Les droits des migrants, un chantier pour l’Europe
La Croix, 10 mai 2004


Jusqu’à mai 2004 les décisions européennes relatives aux migrations et à l’asile relèvent du Conseil des Ministres dans le but de parvenir à une harmonisation, à un « socle européen commun». Le Parlement européen, n’étant consulté que pour avis, n’a que peu de capacités à intervenir. Or, en ces matières, la co-décision du Conseil et du Parlement prend maintenant place : le Conseil des Ministres et le Parlement devront décider ensemble sur les mêmes textes.

Il faut donc espérer que le dernier « continuera à rechercher une politique juste de migration et d’asile, protectrice des droits des migrants en Europe et respectueuse des principes de protection des réfugiés de la Convention de Genève. » ( Déclaration des Eglises protestantes et orthodoxes européennes et des leurs organisations sociales, mars 2004)

La marche arrière est effet rapide. Alors que le traité d’Amsterdam de 1997 établissait la politique d’asile comme une priorité, elle est de plus en plus menacée par de multiples stratégies européennes et nationales. La France avait inventé l’asile territorial en 1998 qui rejoint le régime européen de la « protection subsidiaire », un asile pouvant être remis en cause, un statut réduit par rapport à celui de la Convention de Genève.

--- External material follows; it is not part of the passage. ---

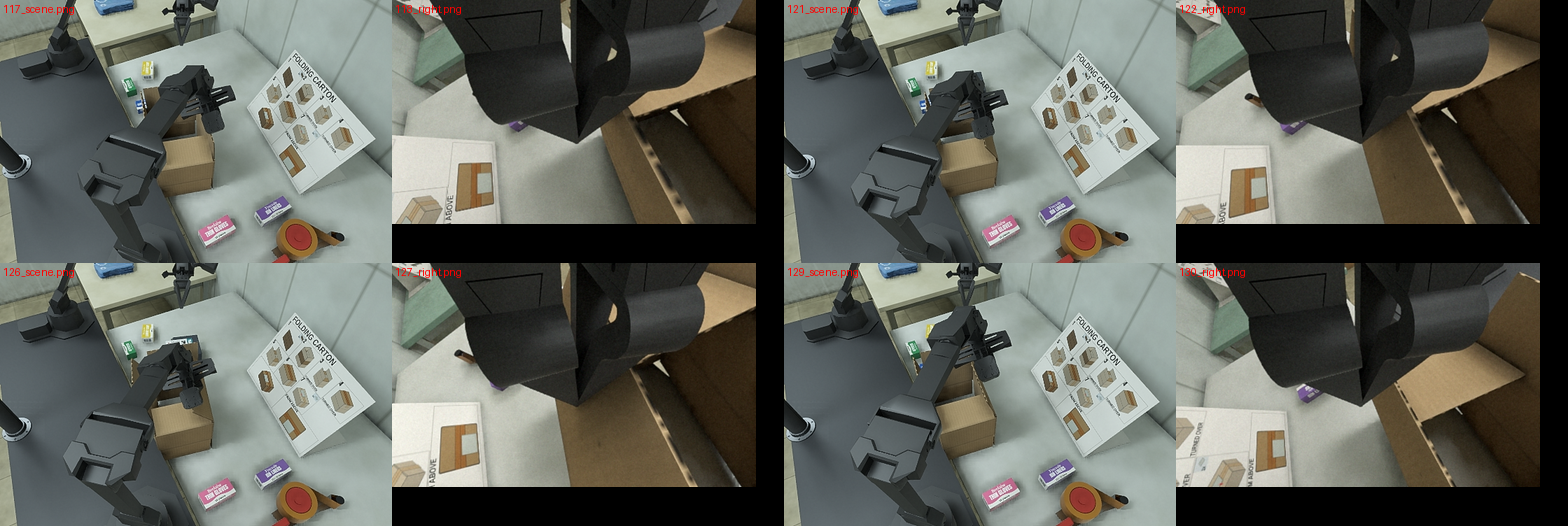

Plus choquant encore, une directive européenne innove avec le concept d’asile interne : si dans le pays du candidat réfugié existent des lieux gérés par des organisations internationales où il est susceptible de recevoir une protection, l’asile peut lui être refusé. Il faut bien reconnaître que ce mécanisme offre peu de garanties de sécurité, ces organisations pouvant être amenées à partir rapidement. Cette montée globale de la crise de la protection des demandeurs d’asile est le résultat d’un manque de volonté politique d’établir un système généreux, juste et de bonne qualité. Et de ce fait les arrivées irrégulières se multiplient et le trafic croît.


Face à cela il faut réaffirmer que la protection effective ne se limite pas à la protection contre le refoulement et l’accès à tout petit minimum de droits. Au contraire il s’agit de permettre à la personne de vivre dignement et d’une façon quasi comparable à celle des citoyens de son pays de résidence.

Par ailleurs , la majorité des réfugiés vivent dans un pays voisin de leur région d’origine. Or s’il y a un peu plus de dix millions de réfugiés dans le monde, 20% d’entre eux seulement sont en Europe. La majorité est soit en Asie, quatre millions deux cent mille, soit en Afrique, trois millions trois cent mille. D’où l’importance de développer aussi les moyens de protection sur place à travers de multiples actions de création de services, de formation , d’infrastructures et de politiques de réception et d’intégration.

Le rôle du Parlement européen sera important tant à travers ses responsabilités législatives que son pouvoir budgétaire alors qu’un projet de Directive européenne se profile qui accroît encore les manquements à la loi internationale : le concept de pays sûr, pays d’origine ou pays tiers par lequel la personne a transité et vers lequel elle serait renvoyée sous prétexte qu’elle aurait dû y demander l’asile, est une source de danger car la sécurité vue d’Europe peut être différente de la réalité sur le terrain. De plus le projet laisse à la responsabilité des Etats des sujets critiques comme la détention ou l’assistance judiciaire.


Un autre sujet de préoccupation est constitué par les défauts des procédures d’asile elles-mêmes. Dans la plupart des nouveaux pays européens le niveau de compétence des administrations et de leurs agents qui procèdent aux premières études des dossiers est insuffisant. Souvent les personnels sont surchargés. Ces défauts sont une cause importante des refus d’attribution du statut de réfugié. Il est donc nécessaire de mettre en place à travers toute l’Europe un système harmonisé de bon niveau, un réseau de personnes responsables compétentes. C’est d’autant plus important que les nouveaux Etats membres ont maintenant un rôle accru par le cumul de leur statut d’Etat frontalier de l’Union et de pays de premier accueil, le Règlement de Dublin leur assignant l’étude des demandes d’asile.

Il conviendra donc d’amplifier les actions du Fonds européen pour les réfugiés par des politiques de formation aux différences culturelles, à la relation avec des personnes traumatisées. Le besoin de fournir des conseils juridiques aux demandeurs d’asile est essentiel. Il serait utile d’établir un système européen de suivi et d’évaluation des procédures de chaque pays, basé sur des critères et des indicateurs communs.

Il faudra donc procéder à un investissement substantiel dans l’amélioration de la qualité des procédures d’accueil, visant la rapidité, le respect du droit. Cet investissement serait d’ailleurs rentable car les coûts globaux de l’accueil diminueraient. Le Parlement européen a donc toute les raisons de s’y intéresser : meilleur respect des droits de l’homme et rigueur budgétaire.